La qualité du plateau est globalement honnête. Marco Vratogna en Amonasro et Giacomo Prestia en Ramfis font de loin la plus forte impression. Parmi les rôles principaux, c’est Marianne Cornetti qui se distingue avec son Amneris fière et blessée (Cornetti remplace Luciana d’Intino, qui était initialement annoncée). On est nettement moins convaincu par l’Aida de Micaela Carosi : les aigus sont terriblement laborieux et l’émotion n’est que rarement au rendez-vous. Quant au Radames de Marcelo Álvarez, il est généralement touchant mais un tantinet irrégulier, notamment dans les passages qui demandent le plus de puissance.

Malheureusement, je trouve que McVicar manque d’inspiration pour l’image finale, qui pourrait être beaucoup plus efficace avec un rien d’imagination supplémentaire (il y avait pourtant une idée évidente à exploiter). Je n’ai pas pu m’empêcher de faire le parallèle avec la comédie musicale d’Elton John, aujourd’hui largement oubliée : le metteur en scène Robert Falls avait imaginé un moyen relativement économe mais extraordinairement efficace d’évoquer l’enfermement des deux personnages au tomber du rideau.


“Private Lives”

Vaudeville Theatre, Londres • 1.5.10 à 14h30
Noël Coward (1930)

Mise en scène : Richard Eyre. Avec Kim Cattrall (Amanda), Matthew Macfadyen (Elyot), Lisa Dillon (Sybil), Simon Paisley Day (Victor), Caroline Lena Olsson (Maid).

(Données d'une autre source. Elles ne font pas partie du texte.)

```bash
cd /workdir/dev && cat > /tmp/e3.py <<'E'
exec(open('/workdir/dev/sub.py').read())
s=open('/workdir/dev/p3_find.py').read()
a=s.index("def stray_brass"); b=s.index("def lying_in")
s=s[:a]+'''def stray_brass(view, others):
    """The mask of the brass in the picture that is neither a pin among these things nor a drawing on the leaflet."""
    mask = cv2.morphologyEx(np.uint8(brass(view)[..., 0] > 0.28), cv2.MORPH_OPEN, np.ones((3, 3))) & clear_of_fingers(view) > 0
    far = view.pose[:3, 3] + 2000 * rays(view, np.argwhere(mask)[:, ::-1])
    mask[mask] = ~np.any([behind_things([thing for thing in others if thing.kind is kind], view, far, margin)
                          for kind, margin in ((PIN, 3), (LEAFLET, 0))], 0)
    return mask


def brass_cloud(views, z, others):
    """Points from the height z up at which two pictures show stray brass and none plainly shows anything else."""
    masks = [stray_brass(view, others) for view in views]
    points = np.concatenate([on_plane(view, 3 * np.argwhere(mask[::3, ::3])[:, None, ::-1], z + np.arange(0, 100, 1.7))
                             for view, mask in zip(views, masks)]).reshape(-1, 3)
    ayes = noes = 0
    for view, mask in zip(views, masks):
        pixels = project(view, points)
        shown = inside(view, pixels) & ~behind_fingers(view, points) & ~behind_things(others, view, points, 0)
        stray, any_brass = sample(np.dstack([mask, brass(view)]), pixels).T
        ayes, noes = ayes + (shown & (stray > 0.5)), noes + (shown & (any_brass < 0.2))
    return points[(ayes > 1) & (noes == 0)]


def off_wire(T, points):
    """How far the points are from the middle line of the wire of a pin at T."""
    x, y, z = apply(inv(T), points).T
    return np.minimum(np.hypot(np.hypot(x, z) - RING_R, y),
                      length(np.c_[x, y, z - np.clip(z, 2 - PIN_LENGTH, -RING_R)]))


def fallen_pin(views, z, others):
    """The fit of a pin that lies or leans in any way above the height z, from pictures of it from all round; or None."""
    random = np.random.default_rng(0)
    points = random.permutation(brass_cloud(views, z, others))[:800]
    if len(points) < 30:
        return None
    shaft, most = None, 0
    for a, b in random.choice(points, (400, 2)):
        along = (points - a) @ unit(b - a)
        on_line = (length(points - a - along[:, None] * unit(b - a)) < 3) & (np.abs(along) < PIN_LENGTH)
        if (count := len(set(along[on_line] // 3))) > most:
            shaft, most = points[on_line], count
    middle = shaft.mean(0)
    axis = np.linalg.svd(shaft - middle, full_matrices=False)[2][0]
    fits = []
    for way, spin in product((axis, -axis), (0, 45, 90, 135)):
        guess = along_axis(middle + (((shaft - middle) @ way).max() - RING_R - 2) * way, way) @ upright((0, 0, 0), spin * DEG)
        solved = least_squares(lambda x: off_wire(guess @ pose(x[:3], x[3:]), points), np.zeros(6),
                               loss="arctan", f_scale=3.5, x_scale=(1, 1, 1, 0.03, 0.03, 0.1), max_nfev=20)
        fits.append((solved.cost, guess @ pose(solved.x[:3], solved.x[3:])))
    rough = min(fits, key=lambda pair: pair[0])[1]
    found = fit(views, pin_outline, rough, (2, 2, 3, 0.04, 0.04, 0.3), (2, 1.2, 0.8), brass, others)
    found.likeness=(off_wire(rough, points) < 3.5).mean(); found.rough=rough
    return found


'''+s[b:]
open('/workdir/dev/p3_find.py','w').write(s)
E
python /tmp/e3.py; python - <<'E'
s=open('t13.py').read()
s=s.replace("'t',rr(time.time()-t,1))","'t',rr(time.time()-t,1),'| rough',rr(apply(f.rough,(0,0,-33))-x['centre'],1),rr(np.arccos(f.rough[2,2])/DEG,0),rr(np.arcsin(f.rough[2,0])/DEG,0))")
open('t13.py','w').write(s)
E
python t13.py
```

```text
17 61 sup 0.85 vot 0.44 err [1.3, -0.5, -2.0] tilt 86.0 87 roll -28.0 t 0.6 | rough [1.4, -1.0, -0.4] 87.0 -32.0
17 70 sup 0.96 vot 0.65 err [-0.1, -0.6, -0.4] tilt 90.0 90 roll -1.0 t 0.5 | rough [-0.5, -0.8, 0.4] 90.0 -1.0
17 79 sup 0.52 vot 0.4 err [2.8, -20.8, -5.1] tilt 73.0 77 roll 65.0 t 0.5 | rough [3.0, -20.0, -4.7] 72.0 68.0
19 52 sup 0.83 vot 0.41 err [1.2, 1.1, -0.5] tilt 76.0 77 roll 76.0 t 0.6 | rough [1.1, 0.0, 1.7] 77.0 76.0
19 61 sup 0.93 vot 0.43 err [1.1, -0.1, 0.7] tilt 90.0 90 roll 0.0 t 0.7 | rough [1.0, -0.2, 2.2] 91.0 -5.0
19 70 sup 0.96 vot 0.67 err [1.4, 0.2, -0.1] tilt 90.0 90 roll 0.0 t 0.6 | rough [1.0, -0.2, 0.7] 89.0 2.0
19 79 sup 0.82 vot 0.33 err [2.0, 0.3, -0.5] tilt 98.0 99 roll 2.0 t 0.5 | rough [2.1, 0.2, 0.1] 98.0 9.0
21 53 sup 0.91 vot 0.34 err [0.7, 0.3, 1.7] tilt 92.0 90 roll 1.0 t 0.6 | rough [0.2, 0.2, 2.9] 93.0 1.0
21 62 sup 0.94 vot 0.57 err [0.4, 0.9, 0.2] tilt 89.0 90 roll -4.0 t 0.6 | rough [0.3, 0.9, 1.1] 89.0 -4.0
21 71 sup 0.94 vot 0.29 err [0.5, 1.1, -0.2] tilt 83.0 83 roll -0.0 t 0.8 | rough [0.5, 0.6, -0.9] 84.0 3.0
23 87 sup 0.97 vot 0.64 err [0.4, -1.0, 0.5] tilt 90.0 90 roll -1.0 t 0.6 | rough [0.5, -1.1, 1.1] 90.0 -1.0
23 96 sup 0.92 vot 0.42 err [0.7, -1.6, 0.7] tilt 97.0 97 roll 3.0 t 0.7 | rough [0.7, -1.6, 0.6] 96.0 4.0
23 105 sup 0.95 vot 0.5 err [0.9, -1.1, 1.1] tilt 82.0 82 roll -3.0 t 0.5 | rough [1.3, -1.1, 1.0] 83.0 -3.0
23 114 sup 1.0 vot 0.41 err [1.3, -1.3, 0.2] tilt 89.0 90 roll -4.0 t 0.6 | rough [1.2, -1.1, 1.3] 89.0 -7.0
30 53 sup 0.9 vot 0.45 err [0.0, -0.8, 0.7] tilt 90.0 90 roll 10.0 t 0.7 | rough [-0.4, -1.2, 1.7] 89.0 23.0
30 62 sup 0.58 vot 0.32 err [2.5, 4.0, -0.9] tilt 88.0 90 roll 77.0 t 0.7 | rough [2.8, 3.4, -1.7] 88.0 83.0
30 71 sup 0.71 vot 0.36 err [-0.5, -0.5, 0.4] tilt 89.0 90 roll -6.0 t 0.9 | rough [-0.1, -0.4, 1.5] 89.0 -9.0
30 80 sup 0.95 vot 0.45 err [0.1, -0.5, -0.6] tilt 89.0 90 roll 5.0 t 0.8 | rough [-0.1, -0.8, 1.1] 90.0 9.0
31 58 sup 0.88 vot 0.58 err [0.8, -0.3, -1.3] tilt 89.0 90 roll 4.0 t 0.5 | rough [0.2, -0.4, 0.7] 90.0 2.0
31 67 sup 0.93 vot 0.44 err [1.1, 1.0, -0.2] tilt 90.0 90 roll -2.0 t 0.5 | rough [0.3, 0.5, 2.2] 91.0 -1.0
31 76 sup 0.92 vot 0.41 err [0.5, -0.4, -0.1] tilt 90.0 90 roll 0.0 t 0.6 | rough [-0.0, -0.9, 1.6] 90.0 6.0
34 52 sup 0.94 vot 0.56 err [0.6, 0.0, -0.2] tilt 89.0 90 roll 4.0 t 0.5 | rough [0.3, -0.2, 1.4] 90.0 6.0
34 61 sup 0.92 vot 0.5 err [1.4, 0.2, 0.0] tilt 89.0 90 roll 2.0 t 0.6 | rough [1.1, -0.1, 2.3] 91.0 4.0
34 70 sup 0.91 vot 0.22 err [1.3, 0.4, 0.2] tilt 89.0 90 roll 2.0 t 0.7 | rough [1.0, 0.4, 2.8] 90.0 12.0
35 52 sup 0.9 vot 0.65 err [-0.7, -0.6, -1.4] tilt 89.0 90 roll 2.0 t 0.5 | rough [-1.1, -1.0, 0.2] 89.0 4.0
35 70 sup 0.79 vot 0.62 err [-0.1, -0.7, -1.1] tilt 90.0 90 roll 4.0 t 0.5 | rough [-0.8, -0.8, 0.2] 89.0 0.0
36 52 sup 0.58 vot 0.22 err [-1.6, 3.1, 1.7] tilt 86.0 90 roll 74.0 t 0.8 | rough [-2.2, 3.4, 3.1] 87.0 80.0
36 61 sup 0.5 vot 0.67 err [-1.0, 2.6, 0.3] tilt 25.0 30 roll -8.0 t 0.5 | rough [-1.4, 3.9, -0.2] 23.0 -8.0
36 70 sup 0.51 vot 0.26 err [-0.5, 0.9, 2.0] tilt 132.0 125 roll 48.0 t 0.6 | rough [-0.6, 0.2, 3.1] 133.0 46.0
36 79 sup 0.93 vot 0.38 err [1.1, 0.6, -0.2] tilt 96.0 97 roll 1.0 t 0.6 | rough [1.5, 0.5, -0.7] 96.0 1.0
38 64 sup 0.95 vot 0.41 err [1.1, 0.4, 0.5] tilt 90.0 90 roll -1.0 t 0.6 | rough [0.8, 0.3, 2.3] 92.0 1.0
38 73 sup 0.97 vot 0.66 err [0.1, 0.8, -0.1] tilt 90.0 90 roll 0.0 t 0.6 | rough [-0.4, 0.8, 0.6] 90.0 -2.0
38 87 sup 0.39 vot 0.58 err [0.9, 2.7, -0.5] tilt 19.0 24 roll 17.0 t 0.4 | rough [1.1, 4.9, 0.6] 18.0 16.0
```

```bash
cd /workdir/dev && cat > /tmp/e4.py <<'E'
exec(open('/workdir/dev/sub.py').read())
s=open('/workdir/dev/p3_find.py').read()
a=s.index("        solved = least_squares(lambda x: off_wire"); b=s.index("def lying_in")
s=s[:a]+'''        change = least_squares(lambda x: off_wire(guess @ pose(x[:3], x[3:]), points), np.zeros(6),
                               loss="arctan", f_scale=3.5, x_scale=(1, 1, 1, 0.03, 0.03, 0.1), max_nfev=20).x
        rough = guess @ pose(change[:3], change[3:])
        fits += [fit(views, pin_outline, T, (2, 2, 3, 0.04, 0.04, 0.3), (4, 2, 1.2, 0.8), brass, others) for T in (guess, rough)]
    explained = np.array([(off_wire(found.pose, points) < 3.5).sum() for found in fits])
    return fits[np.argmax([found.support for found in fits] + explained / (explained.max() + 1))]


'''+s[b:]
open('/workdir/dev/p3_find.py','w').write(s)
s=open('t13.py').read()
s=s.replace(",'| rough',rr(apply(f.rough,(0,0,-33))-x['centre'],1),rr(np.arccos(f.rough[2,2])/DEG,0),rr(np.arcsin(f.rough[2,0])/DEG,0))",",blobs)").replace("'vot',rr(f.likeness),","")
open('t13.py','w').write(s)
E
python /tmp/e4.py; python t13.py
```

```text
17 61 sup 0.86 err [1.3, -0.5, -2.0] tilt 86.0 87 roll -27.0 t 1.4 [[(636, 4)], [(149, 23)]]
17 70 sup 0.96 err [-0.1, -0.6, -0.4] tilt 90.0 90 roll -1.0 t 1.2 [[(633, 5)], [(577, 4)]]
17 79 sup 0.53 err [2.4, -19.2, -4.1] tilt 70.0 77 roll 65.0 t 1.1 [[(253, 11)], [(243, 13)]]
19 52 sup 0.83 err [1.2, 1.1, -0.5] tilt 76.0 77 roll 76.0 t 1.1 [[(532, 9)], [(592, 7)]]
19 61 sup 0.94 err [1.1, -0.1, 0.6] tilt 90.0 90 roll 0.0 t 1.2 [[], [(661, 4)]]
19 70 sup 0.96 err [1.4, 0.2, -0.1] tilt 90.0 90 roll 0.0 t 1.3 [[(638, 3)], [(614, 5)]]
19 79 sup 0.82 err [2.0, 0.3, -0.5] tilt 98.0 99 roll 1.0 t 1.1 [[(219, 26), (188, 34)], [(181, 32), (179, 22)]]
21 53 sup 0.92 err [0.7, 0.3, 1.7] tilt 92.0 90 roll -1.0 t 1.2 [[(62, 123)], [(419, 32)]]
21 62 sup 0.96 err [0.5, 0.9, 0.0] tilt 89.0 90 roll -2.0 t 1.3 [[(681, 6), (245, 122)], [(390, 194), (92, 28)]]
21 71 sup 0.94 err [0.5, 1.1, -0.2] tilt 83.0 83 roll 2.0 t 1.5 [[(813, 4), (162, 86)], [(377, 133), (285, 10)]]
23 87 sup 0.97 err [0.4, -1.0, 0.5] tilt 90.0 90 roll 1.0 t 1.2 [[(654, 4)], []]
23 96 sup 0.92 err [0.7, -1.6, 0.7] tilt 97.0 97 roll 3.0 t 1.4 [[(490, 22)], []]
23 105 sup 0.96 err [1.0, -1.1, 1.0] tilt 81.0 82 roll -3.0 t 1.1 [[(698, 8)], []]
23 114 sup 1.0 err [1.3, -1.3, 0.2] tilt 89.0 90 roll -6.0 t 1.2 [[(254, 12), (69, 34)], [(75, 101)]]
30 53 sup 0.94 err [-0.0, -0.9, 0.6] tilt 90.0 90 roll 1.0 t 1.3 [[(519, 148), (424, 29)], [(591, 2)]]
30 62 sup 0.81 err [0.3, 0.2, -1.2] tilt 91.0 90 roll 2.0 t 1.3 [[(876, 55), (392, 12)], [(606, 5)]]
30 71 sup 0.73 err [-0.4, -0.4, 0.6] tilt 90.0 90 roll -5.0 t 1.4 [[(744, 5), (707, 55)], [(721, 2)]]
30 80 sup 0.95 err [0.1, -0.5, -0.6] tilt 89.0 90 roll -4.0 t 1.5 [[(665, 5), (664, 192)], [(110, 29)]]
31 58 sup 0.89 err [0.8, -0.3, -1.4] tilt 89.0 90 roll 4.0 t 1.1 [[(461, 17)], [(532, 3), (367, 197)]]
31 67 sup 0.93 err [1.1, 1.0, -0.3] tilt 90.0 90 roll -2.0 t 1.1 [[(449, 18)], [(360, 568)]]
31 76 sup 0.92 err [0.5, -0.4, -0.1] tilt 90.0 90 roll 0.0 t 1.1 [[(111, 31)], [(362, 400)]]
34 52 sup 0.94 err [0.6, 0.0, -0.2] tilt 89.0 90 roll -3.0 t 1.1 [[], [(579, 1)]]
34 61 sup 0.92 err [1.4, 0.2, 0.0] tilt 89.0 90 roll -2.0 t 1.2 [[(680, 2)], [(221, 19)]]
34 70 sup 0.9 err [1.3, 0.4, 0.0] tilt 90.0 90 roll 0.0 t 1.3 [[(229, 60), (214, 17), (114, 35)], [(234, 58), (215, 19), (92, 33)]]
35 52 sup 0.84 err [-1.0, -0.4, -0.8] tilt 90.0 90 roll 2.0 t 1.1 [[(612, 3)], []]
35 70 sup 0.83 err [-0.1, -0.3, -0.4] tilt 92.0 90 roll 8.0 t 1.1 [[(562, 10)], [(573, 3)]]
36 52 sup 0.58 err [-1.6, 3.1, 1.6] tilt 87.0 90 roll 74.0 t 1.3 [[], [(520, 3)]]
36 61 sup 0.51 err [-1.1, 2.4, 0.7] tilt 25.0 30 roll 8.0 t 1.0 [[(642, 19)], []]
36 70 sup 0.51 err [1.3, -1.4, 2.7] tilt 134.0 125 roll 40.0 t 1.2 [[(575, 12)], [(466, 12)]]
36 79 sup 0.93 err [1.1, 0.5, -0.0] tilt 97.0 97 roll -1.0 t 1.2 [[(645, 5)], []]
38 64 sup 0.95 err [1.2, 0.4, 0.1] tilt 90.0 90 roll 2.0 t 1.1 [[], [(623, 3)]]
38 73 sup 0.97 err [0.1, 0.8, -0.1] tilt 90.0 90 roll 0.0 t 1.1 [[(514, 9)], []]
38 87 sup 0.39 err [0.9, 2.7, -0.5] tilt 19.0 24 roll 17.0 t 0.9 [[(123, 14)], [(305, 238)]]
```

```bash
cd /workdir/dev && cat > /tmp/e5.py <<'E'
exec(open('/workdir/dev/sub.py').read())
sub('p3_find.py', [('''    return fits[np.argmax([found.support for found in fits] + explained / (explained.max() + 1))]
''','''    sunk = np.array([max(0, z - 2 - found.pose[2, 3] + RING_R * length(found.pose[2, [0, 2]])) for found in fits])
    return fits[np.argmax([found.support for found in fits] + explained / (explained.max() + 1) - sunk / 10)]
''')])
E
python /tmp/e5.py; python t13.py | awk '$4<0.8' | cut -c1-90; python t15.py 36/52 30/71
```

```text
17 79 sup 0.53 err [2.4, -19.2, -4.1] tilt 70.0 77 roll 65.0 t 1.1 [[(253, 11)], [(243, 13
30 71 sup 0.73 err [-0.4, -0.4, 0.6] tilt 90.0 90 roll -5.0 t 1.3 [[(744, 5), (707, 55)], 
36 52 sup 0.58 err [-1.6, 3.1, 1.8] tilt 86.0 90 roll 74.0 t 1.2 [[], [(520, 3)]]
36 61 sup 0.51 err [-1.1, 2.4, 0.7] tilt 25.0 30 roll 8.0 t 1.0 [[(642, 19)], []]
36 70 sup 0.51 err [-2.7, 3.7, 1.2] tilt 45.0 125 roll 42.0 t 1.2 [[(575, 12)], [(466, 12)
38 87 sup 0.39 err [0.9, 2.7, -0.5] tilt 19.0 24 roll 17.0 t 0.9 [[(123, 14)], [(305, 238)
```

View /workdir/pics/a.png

Private Lives marque un apogée du genre de la comédie au 20ème siècle : cinq ans après leur divorce, Amanda et Elyot se retrouvent accidentellement logés dans dans deux suites voisines d’un hôtel deauvillais alors que chacun célèbre sa lune de miel avec son nouvel époux. L’attraction mutuelle fait rapidement surface et la pièce se dirige inéluctablement vers la farce et le chaos.

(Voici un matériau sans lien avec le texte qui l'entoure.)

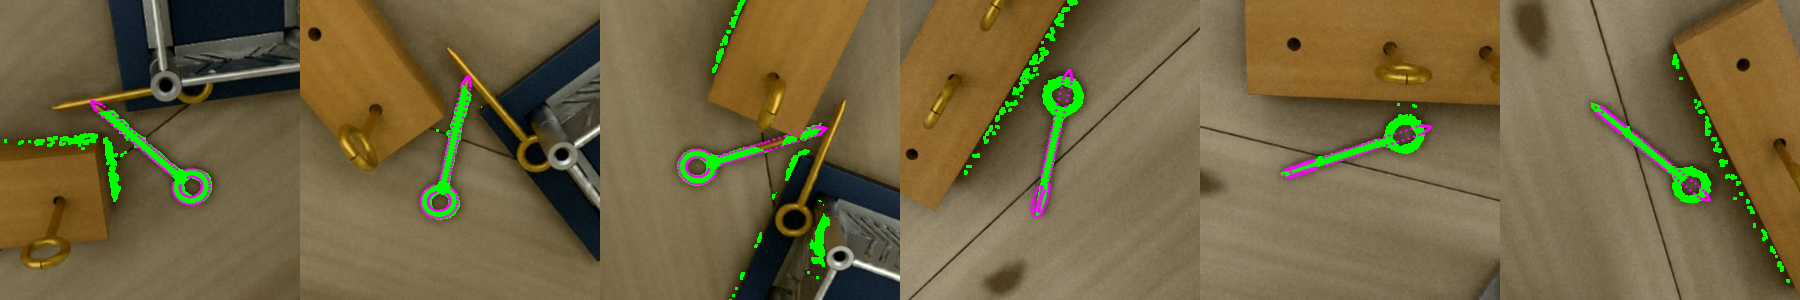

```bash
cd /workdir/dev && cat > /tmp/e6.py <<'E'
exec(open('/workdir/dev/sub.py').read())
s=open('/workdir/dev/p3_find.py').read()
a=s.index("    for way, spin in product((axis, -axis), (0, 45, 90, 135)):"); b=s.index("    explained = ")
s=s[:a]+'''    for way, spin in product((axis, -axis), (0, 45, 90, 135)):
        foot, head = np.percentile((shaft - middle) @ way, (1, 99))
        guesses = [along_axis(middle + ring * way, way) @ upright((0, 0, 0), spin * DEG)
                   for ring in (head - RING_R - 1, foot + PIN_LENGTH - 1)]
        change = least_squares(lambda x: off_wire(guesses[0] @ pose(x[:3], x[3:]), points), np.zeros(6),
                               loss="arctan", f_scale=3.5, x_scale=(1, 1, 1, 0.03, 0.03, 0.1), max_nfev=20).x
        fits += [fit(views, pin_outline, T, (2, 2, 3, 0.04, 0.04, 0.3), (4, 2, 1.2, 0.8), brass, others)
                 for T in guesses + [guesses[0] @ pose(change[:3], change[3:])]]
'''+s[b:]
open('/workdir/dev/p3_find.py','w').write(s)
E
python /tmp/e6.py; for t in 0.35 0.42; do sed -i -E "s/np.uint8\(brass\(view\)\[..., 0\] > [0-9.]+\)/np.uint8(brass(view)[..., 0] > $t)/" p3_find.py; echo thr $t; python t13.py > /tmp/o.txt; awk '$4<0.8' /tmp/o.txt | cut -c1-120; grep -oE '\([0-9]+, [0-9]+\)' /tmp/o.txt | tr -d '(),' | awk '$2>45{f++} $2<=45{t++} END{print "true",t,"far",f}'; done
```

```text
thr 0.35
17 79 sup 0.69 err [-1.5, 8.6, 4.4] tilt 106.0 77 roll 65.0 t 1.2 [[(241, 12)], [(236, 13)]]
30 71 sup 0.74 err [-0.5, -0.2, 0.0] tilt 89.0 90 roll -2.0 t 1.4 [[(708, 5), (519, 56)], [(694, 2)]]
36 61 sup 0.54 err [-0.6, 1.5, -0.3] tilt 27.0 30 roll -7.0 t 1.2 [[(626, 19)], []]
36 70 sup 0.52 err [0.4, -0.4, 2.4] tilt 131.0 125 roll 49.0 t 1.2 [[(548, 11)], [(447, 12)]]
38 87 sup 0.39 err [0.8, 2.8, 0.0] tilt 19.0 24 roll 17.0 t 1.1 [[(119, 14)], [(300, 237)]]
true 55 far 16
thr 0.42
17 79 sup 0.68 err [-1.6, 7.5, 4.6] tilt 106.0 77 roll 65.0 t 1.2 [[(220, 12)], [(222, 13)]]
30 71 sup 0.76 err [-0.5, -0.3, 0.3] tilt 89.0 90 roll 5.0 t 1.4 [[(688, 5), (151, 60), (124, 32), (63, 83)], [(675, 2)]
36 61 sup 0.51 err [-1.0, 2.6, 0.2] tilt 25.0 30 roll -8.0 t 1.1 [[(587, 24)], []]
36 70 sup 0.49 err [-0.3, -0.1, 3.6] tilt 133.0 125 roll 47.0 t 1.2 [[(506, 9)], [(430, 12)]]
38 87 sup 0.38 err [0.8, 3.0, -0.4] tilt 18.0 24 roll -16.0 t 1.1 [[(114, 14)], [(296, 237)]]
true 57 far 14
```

Œuvre la plus connue de Noël Coward, Private Lives repose sur un fourmillement de répliques plus acérées les unes que les autres. Avec le bon quatuor de comédiens, elle peut déclencher un irrésistible feu d’artifices comique. C’est le cas ici avec cette excellente distribution menée par Kim Cattrall (la Samantha de Sex and the City, qui est native de Liverpool… et dont la voix est curieusement aiguë) et Matthew Macfadyen (l’excellent Darcy de la récente adaptation cinématographique de Pride & Prejudice). Le casting, crucial, des rôles secondaires est tout aussi réussi, avec la Sybil de Lisa Dillon (déjà croisée dans une pièce de Coward, Present Laughter) et Simon Paisley Day (vu récemment dans une pièce qui doit peut-être plus à Coward qu’on ne pourrait le penser à première vue, l’excellent Entertaining Mr Sloane de Joe Orton).

La mise en scène de Richard Eyre est très physique et n’hésite pas à en rajouter sur le plan visuel. Il joue ainsi plusieurs fois à la frontière dangereuse du manque de subtilité et de l’efficacité comique, mais il réussit son coup neuf fois sur dix. On ressort ravi d’avoir autant ri de bon cœur, quasiment sans interruption.